Authorities say Guillermina Fuentes and Alma Juarez participated in ballot-harvesting, made illegal by a 2016 state law that barred anyone but a family member or caregiver from returning early ballots for another person.
It’s the only case filed so far by the state Attorney General Mark Brnovich, despite a preponderance of evidence stemming from the state’s audit of Maricopa County that revealed thousands of significant irregularities in the state’s mail-in ballots during the general election in November 2020.

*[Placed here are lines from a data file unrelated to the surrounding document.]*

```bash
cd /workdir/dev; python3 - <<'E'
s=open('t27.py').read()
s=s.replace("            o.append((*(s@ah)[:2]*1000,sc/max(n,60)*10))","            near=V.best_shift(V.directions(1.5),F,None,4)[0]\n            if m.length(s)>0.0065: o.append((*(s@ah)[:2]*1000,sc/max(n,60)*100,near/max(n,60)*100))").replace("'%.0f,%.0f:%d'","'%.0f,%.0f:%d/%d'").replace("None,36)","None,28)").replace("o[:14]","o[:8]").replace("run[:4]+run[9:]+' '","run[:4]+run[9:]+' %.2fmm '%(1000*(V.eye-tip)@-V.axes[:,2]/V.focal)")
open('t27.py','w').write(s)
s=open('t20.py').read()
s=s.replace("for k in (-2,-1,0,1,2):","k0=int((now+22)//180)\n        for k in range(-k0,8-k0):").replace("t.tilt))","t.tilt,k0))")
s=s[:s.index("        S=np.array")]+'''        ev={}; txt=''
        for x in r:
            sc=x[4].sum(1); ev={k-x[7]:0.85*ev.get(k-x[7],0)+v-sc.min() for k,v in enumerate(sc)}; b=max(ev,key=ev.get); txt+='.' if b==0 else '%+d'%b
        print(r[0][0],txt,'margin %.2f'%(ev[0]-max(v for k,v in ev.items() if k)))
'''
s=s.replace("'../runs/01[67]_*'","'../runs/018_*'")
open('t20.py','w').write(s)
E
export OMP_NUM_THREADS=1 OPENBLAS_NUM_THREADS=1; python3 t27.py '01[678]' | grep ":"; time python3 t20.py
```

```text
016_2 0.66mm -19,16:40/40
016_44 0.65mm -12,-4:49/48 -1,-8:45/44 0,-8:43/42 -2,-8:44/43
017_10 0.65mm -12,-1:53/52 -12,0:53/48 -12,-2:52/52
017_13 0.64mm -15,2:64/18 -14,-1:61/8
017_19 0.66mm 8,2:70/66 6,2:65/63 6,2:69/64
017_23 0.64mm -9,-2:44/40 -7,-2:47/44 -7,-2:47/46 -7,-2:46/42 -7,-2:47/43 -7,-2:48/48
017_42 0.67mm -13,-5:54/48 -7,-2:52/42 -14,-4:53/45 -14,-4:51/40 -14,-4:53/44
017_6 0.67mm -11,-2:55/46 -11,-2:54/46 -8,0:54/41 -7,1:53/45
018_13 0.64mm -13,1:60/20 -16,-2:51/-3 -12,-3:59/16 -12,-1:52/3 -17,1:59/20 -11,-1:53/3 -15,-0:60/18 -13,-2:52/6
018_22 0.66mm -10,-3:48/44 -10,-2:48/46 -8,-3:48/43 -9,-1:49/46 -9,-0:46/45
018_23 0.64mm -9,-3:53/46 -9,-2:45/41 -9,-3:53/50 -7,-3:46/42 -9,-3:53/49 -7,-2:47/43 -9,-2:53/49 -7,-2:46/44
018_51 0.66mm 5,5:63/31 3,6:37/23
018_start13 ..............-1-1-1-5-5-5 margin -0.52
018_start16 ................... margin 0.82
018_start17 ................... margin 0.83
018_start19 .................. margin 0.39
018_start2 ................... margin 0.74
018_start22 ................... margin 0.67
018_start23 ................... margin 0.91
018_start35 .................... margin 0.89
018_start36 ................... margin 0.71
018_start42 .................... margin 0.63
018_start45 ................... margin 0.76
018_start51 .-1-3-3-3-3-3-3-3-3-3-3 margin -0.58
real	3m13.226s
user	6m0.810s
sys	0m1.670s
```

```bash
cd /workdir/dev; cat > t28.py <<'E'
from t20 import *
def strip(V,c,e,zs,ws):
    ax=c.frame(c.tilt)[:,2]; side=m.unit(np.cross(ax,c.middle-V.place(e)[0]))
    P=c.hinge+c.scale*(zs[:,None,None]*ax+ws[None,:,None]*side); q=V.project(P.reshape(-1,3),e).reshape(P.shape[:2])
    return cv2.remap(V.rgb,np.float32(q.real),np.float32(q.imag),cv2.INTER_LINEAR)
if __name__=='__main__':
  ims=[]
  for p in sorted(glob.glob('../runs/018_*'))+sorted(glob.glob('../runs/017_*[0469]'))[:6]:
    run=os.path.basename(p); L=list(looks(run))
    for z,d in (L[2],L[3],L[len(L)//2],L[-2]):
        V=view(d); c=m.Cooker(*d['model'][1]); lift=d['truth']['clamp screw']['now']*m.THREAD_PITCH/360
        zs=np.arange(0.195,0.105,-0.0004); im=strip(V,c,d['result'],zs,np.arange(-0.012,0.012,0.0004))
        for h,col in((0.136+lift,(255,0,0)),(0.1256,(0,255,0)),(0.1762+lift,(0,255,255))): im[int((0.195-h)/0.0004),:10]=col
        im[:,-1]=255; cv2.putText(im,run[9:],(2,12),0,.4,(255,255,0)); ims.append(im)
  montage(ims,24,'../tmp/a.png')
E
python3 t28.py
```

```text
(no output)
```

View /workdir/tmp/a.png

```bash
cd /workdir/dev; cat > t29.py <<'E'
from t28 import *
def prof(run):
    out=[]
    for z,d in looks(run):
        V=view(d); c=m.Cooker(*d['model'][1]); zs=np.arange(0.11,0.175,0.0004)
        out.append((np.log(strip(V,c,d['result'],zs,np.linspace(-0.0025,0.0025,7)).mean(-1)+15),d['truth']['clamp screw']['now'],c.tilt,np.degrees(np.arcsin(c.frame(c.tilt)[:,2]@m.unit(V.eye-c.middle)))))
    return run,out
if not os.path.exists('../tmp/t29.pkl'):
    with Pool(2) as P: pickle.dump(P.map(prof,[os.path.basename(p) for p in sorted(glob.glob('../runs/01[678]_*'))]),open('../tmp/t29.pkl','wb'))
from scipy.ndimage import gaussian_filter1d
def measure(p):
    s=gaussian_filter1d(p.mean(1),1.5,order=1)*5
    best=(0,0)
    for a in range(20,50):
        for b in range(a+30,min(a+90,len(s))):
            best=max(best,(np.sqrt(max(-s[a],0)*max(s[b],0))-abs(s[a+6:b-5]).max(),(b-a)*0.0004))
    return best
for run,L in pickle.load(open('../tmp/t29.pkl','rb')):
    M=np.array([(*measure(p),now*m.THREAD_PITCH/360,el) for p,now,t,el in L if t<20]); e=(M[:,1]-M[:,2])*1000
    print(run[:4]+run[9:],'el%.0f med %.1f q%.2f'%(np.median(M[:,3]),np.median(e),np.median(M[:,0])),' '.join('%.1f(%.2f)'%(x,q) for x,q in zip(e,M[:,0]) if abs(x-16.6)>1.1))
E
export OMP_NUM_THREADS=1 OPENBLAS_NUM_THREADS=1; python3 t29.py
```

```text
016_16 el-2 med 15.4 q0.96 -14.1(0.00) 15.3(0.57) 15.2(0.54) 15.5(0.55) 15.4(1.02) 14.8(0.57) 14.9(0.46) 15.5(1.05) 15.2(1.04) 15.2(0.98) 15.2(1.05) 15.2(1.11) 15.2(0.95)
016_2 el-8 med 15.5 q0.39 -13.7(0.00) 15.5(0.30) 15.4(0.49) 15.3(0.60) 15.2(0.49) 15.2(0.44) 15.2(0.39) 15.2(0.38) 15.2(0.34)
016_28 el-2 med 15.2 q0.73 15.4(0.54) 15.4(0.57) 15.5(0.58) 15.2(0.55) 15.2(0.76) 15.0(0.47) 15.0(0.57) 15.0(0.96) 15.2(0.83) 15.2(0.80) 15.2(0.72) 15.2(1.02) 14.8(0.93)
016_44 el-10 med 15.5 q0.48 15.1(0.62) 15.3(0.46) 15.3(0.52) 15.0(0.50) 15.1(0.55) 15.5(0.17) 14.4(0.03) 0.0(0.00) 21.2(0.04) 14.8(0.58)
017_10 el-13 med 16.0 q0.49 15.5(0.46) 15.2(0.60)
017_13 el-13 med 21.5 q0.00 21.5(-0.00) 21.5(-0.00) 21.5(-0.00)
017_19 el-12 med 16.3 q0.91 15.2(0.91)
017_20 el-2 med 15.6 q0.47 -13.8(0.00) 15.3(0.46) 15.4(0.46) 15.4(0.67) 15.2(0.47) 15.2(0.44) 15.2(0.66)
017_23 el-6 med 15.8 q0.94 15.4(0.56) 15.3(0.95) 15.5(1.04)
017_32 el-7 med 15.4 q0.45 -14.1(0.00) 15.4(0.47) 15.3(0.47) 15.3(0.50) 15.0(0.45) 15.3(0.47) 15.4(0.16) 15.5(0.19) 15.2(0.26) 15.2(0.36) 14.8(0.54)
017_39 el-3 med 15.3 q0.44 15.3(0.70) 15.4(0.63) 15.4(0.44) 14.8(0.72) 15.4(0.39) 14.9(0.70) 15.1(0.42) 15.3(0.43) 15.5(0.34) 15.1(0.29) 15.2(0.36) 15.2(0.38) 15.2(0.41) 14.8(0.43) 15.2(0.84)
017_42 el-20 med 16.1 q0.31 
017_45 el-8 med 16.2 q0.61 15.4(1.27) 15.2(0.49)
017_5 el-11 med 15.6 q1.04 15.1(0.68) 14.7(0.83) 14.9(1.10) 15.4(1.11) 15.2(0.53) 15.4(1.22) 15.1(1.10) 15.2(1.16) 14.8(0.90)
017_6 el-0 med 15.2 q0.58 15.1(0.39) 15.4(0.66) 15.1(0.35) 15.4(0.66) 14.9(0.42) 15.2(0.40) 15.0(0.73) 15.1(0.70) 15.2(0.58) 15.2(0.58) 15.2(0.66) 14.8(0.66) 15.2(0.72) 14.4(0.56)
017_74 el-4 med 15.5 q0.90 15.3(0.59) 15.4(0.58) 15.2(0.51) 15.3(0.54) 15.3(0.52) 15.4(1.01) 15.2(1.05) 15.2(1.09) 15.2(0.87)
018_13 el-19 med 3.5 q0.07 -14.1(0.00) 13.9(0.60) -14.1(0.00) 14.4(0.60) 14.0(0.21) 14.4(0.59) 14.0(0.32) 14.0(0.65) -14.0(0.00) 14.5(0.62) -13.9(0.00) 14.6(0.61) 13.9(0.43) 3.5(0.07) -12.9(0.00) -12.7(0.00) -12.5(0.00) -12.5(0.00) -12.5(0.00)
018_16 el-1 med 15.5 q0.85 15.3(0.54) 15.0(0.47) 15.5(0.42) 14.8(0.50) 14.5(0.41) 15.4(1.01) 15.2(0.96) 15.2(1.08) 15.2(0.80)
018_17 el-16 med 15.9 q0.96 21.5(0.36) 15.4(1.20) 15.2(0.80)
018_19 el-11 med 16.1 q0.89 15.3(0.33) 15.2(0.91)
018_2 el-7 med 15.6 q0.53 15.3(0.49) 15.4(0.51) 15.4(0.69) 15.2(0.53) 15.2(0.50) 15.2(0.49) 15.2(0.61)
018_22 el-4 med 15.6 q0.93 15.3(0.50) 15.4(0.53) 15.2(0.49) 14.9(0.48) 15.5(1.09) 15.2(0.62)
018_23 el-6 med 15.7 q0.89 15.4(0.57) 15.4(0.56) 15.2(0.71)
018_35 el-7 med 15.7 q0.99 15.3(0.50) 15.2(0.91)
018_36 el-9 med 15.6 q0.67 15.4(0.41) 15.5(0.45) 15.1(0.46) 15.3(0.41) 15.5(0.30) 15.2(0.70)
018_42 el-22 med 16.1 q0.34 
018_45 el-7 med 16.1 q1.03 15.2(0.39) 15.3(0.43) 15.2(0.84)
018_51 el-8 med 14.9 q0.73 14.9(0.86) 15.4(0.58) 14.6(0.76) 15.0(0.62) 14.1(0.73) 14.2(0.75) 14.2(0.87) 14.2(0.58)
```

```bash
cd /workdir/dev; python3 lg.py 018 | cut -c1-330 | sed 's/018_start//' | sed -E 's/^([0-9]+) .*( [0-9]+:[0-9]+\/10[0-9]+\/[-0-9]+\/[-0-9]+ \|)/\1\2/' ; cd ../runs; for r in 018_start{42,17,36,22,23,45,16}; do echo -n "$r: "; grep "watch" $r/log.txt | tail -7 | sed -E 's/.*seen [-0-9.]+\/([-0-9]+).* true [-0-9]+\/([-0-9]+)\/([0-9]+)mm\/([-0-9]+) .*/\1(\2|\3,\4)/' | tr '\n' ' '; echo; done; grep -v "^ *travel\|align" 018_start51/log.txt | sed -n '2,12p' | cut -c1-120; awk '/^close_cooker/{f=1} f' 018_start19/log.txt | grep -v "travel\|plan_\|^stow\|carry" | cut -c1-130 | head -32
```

President Joe Biden’s alleged margin of victory in the state was just over 10,000 votes, the narrowest of any state in the 2020 race, while Democrat Mark Kelly’s alleged Senate victory also helped tip the balance of power in Congress.
Authorities say Fuentes ran a sophisticated operation using her status as a well-known Democratic operative in the Arizona border city of San Luis to persuade voters to let her gather and, in some cases, fill out their ballots. But the crime she admitted in court last month does not involve filling out ballots or any broader efforts.
Fuentes and Juarez each pleaded guilty to a charge of ballot abuse, acknowledging they collected early ballots for people who weren’t family members, didn’t live with them or weren’t receiving care from them.
Fuentes’ conviction was a felony, and she could be sentenced to probation or up to two years in prison, while Juarez’s was a misdemeanor. Under Juarez’s plea agreement, if she has cooperated as promised she will be sentenced to probation and prosecutors will not seek jail time.
Three other felony charges against Fuentes were dismissed. Those charges had alleged that Fuentes filled out one voter’s ballot and forged signatures on some of the four ballots she illegally returned for people who weren’t family members.
Investigators have said it appeared Fuentes used her position as a powerful figure in the heavily Mexican American community to get people to give her or others their ballots to return to the polls.
Fuentes and Juarez were seen with several mail-in envelopes outside a cultural center in San Luis on the day of the 2020 primary election, according to reports from investigators. The ballots were taken inside and dropped in a ballot box.
Fuentes was recorded on video by a write-in candidate who called the Yuma County sheriff.
An investigation was launched that day, and about 50 ballots checked for fingerprints, which were inconclusive. The investigation was taken over by the attorney general’s office within days, with investigators collaborating with sheriff’s deputies to interview voters, Fuentes and others.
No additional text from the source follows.